Когда Чу Динцзян и Ань Цзю одновременно появились перед Лин Цзыюэ, тот мгновенно стряхнул с лица усталость и с нетерпением спросил:
— Что удалось выяснить?
— В подвале Сицзиньфу спрятано двадцать арбалетов-взрывателей, — мрачно ответил Чу Динцзян. — Я не разбираюсь в их устройстве. Хотя могу свободно входить и выходить из Сицзиньфу, но разрушить их не решился. Генералу стоит просить у двора прислать человека, способного безопасно их обезвредить.
Ань Цзю всё поняла без слов. Эти арбалеты напоминали бомбы. Малейшая ошибка при разборке могла вызвать преждевременный взрыв. Чу Динцзян, хоть и думал о судьбе Поднебесной, ещё не достиг той высоты духа, когда человек готов пожертвовать собой ради мира.
— Управление оружия… эх! — тяжело вздохнул Лин Цзыюэ. — Благодарю вас обоих за труд.

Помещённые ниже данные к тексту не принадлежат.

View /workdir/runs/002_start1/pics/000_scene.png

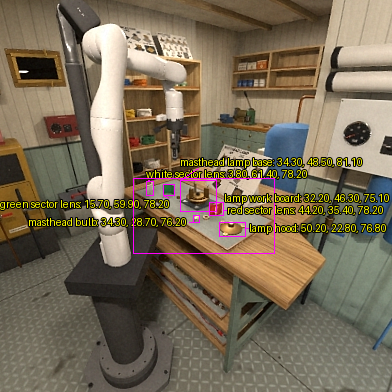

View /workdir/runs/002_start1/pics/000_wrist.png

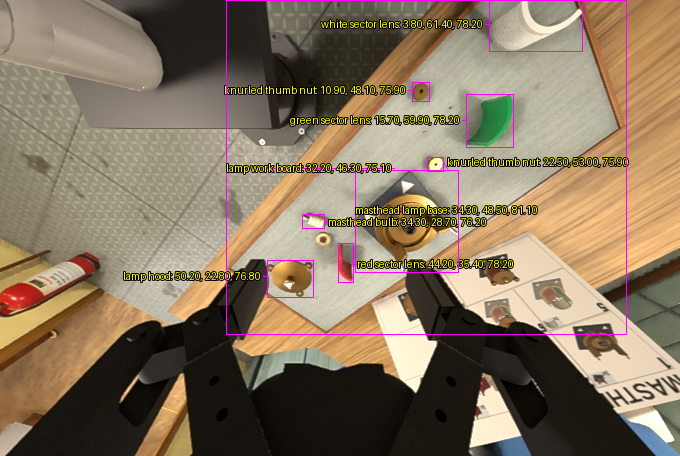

Но где же взять такого мастера? В Великой Сун ценили ремесло, однако считали его побочным путём, не сравнимым с правоверным учением конфуцианцев. Чтобы вступить на служебную стезю, нужно было пройти экзамены, и потому многие, даже обладая талантом, бросали ремесло, не желая тратить силы впустую.
Чу Динцзян, закончив рассказ, собрался уходить, но, заметив краем глаза, что Ань Цзю хочет что-то добавить, остановился.
— Я знаю человека, который разбирается в подобных механизмах, — сказала Ань Цзю, вспомнив Лоу Сяоу. — Лоу…
— Даже если генерал знает, о ком речь, вряд ли осмелится обратиться, — перебил её Чу Динцзян и обратился к Лин Цзыюэ: — Генералу достаточно донести до двора всю серьёзность дела, там сами найдут нужного человека.
Лин Цзыюэ кивнул, но взгляд его всё же задержался на Ань Цзю.
Чу Динцзян, заметив это, тихо напомнил:
— Воину надлежит быть не милосердным, не праведным, не искать выгоды и не гнаться за славой. Надеюсь, генерал это понимает.
— Не искать выгоды и славы — ясно, — задумался Лин Цзыюэ. — Но что значит «не быть милосердным и праведным»?
— Полководцу нужно быть жестоким сердцем, — ответил Чу Динцзян. — Ты готов умереть, завернувшись в конскую шкуру, но твои подчинённые должны быть готовы к этому ещё раньше. Милосердие — удел императора. Что до «неправедности», то это не значит, что ты должен забыть о долге, но в час великой войны нельзя позволять чувствам управлять собой. Нужно быть хладнокровным, беспристрастным, не думать о личной славе и не поддаваться порывам. Генерал Лин, ты способен на это.
Слова Чу Динцзяна ударили, как гром среди ясного неба. Сознание Лин Цзыюэ прояснилось. Он вдруг понял: император опасается его не только из-за войска, которым он командует, но и потому, что народ чтит его как защитника границ. Слишком велика его слава в армии. Когда-то сам основатель династии был воином, свергнувшим прежний дом; как же нынешний владыка может не страшиться, что кто-то повторит тот путь и отнимет у него трон?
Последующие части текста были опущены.